Et le jeu dans tout ça ?
Flamboyant mais risqué face à la Suède, le jeu des Bleus s’est complètement liquéfié devant l’Autriche. Les errements défensifs entrevus face aux Scandinaves ont trouvé un écho impitoyable sur la pelouse viennoise. La paire Gallas-Mexès ne marche pas, d’abord en raison du placement surprenant des deux joueurs, un placement qui ne correspond pas d’ailleurs à celui qu’ils occupent en club… mais surtout parce que le taulier du duo (Gallas) n’est plus au niveau international qui était le sien il y a deux ans.
Si, mercredi, des têtes vont tomber, certaines avec logique (Mexès, Evra), d’autres avec sévérité (Nasri, d’autant que l’ancien Marseillais n’évoluait pas franchement au poste qui lui sied le mieux en Bleu), il n’est pas certain que ces changements suffisent à régler tous les problèmes actuels des Tricolores. Les Bleus semblent ne plus savoir « se faire mal », un danger face à un adversaire aussi redoutable que peut l’être la Serbie. Pis, lors de l’Euro 2008, Raymond Domenech avait déjà dû changer les hommes pour créer un électrochoc. C’était face à l’Italie. Avec la fin que l’on sait.
Fidèle à ses principes, le sélectionneur, dans les moments difficiles, sait se tourner vers son glorieux passé. Efficace en 2006 lors du Mondial, le 4-2-3-1 abandonné par le technicien national au profit d’un 4-4-2 plus offensif est de nouveau au goût du jour. Avec Gourcuff en meneur de jeu et avec un Benzema milieu gauche, un poste pourtant détesté par le buteur lyonnais, un poste qu’il s’était dit prêt à occuper avant de prendre part à la déroute du dernier Euro.
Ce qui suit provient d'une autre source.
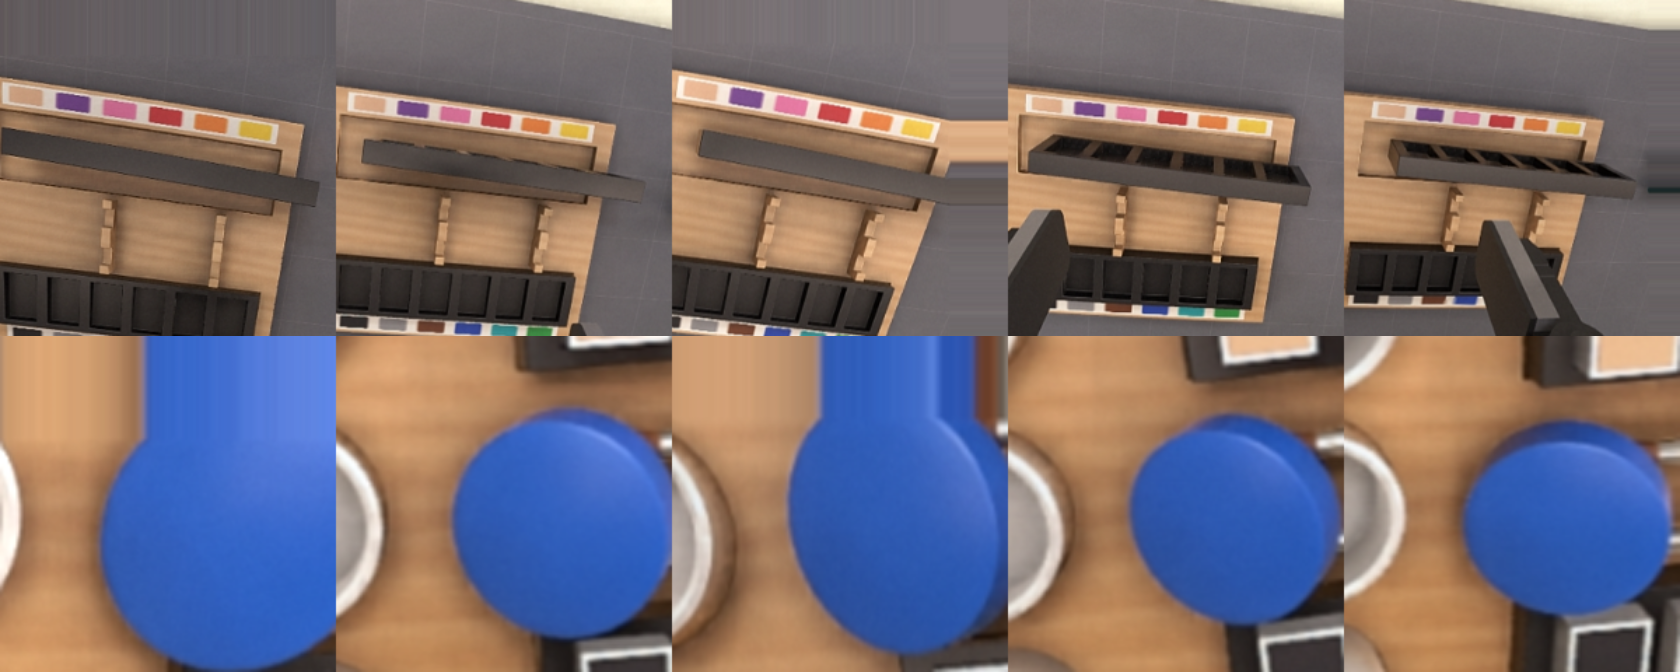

Abidal sera reconduit dans l’axe, comme face à l’Italie, Clichy va avoir sa chance…bref, Domenech change tout. Ou rien. Ce changement était attendu. Nécessaire. Mais n’arrive-t-il pas trop tard ? Et, surtout, les Bleus seront-ils en mesure de hisser leur niveau de jeu face à un adversaire beaucoup plus fort que l’Autriche ? Mercredi soir, le Stade de France pourrait bien être le théâtre d’un tournant à dimension… nationale.